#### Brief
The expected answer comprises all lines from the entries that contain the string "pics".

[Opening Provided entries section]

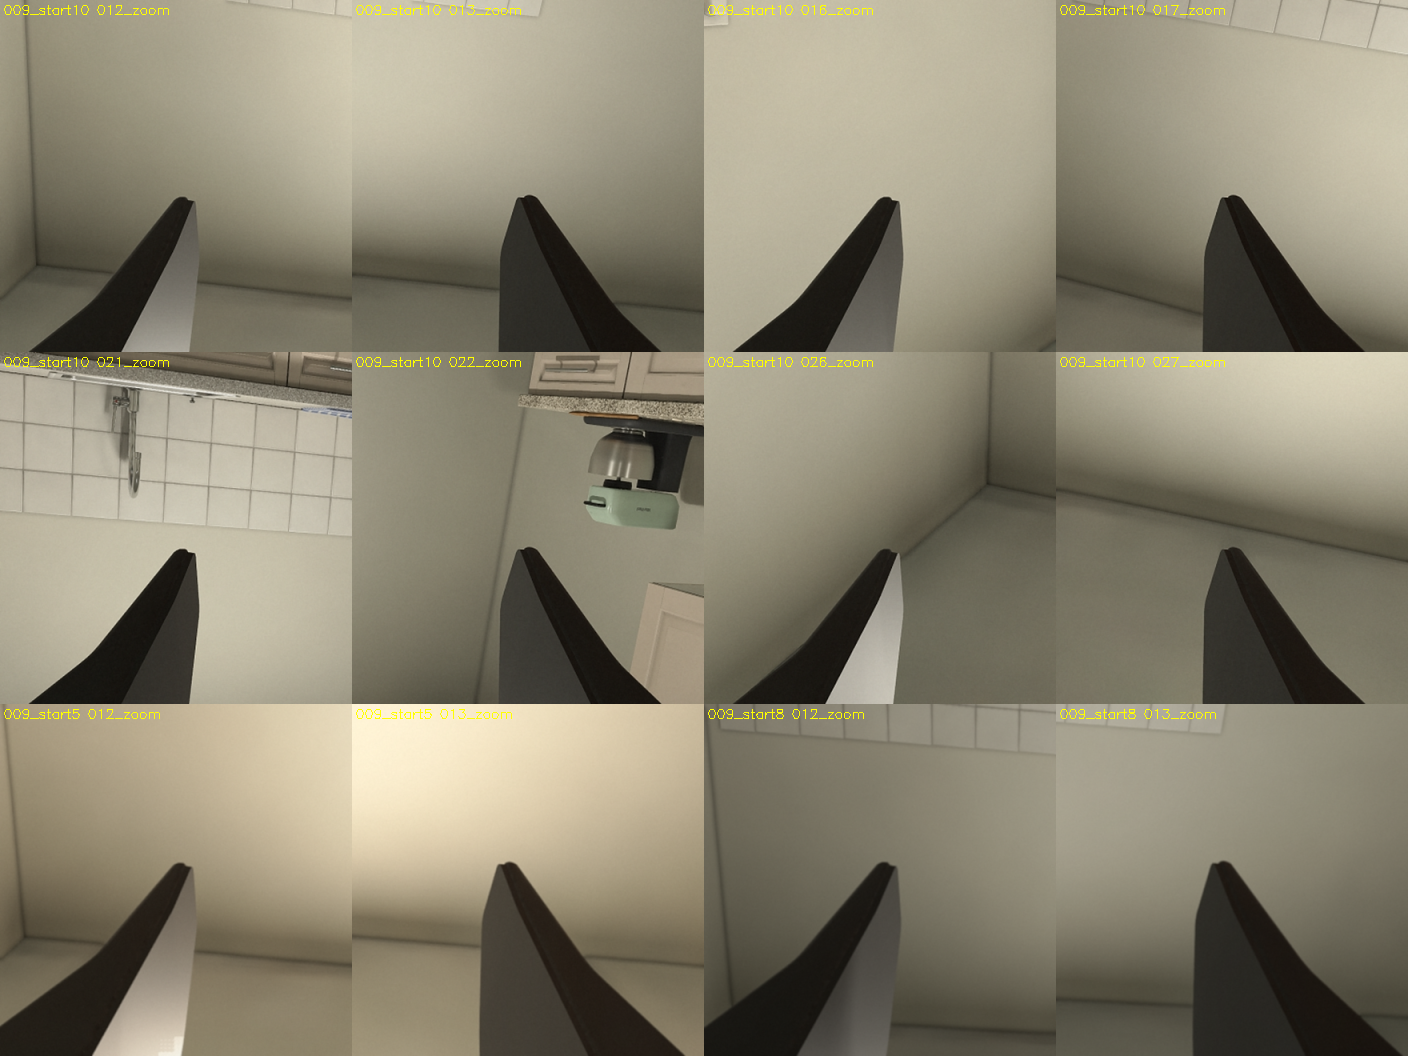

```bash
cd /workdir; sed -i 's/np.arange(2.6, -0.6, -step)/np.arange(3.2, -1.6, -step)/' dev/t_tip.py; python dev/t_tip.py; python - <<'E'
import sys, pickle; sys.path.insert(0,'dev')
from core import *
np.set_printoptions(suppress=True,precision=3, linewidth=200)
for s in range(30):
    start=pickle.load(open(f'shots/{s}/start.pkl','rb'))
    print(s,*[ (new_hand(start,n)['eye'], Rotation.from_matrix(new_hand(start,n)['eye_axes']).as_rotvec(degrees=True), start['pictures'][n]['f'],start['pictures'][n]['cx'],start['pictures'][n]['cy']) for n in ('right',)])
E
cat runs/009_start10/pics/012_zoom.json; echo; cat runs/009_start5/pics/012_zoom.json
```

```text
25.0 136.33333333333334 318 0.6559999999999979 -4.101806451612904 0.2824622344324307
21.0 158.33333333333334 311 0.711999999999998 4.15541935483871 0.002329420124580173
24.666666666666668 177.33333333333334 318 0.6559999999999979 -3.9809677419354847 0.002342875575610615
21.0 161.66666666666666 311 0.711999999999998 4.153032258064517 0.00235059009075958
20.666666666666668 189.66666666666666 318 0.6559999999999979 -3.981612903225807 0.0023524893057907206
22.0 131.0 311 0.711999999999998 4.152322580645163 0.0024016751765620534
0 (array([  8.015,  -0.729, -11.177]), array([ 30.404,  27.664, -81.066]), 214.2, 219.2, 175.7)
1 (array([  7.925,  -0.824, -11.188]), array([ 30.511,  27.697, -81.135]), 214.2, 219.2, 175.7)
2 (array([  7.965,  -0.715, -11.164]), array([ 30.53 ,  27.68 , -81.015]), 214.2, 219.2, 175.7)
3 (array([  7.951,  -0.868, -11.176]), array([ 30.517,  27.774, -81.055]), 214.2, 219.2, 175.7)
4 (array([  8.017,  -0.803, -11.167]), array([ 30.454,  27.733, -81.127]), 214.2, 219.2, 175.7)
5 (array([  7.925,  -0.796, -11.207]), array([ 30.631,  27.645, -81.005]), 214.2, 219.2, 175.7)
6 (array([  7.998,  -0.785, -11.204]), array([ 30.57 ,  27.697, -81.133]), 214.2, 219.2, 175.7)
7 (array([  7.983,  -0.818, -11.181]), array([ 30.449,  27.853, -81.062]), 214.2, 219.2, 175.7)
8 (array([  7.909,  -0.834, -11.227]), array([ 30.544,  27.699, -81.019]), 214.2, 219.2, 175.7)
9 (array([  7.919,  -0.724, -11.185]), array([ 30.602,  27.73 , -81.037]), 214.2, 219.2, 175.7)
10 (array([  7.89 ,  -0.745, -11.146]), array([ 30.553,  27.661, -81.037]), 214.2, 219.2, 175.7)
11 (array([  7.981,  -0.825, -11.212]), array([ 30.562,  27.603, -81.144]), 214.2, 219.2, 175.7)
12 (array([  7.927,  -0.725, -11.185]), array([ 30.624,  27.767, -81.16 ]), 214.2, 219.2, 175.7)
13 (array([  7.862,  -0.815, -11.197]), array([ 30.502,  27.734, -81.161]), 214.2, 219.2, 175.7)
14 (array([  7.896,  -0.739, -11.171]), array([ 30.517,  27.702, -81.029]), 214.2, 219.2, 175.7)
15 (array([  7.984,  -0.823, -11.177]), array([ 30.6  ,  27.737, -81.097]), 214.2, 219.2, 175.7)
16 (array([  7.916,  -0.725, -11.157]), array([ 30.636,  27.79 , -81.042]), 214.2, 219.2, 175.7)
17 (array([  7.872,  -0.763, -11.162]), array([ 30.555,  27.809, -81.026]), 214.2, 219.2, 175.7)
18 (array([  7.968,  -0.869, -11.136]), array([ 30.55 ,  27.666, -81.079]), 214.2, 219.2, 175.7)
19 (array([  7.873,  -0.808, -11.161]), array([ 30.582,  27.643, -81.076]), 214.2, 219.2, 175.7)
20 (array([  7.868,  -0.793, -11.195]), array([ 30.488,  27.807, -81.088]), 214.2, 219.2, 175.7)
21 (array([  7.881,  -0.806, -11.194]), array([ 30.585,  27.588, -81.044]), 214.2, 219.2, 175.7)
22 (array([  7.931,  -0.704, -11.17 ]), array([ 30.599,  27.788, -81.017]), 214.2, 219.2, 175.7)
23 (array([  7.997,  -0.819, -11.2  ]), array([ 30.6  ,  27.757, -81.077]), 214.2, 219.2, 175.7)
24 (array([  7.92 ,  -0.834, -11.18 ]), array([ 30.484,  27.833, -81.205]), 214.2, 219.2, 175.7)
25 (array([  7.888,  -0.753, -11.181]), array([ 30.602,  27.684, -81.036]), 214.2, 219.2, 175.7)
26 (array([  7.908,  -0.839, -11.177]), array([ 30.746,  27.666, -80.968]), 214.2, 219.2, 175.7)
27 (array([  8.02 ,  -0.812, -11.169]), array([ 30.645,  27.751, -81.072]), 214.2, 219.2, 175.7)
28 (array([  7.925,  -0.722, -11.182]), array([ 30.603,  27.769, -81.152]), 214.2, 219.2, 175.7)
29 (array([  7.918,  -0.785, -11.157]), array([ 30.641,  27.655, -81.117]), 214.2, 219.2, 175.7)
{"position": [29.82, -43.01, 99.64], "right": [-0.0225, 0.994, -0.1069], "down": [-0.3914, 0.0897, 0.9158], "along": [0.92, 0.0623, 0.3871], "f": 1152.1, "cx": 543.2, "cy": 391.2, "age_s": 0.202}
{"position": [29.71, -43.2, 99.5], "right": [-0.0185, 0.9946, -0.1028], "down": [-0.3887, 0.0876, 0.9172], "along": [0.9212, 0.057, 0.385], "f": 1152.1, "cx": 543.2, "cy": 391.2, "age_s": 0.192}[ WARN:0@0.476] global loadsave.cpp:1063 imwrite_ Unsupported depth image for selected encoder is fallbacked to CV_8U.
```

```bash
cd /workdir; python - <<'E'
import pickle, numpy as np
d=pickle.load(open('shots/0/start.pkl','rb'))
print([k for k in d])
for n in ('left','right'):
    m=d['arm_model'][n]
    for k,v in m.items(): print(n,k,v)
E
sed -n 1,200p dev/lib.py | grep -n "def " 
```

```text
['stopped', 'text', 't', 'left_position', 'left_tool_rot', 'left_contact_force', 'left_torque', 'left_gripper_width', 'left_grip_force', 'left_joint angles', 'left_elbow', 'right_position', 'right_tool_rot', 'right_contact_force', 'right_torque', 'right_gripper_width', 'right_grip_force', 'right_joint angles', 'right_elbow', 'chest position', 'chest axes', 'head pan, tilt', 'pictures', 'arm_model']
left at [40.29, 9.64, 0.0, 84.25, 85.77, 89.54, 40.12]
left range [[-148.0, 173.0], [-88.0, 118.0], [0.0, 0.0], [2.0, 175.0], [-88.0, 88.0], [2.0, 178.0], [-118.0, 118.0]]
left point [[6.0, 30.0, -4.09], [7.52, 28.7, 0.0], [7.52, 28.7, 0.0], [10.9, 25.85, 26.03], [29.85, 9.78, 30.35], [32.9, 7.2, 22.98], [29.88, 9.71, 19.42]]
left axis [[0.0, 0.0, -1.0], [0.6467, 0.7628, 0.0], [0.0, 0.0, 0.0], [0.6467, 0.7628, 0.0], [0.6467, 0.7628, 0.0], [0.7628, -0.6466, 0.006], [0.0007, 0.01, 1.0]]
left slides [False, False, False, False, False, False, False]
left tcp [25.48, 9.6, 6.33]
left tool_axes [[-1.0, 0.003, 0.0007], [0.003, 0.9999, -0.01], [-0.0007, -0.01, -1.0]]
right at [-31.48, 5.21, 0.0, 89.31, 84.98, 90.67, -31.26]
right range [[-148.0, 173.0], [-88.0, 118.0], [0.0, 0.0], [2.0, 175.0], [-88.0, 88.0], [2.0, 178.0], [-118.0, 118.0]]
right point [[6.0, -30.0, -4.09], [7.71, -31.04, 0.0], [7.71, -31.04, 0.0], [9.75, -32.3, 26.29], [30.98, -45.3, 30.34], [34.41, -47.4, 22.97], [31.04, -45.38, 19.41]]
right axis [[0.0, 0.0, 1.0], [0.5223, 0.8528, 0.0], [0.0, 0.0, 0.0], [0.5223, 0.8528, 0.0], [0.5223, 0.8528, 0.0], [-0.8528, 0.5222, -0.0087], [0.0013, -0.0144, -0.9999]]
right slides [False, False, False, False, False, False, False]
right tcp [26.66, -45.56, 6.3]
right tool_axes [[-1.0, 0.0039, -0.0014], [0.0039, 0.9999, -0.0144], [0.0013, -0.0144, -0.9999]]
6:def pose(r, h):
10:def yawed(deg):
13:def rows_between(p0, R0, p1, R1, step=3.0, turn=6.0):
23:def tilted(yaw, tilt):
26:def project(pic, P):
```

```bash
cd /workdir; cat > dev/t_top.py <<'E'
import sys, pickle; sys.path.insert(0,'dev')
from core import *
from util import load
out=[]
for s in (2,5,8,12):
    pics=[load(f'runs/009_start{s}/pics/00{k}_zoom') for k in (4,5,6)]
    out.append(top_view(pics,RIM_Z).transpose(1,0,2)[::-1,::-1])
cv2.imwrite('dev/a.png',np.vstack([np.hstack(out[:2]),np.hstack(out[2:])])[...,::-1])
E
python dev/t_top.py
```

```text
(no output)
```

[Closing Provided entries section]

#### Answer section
cat runs/009_start10/pics/012_zoom.json; echo; cat runs/009_start5/pics/012_zoom.json
    pics=[load(f'runs/009_start{s}/pics/00{k}_zoom') for k in (4,5,6)]
    out.append(top_view(pics,RIM_Z).transpose(1,0,2)[::-1,::-1])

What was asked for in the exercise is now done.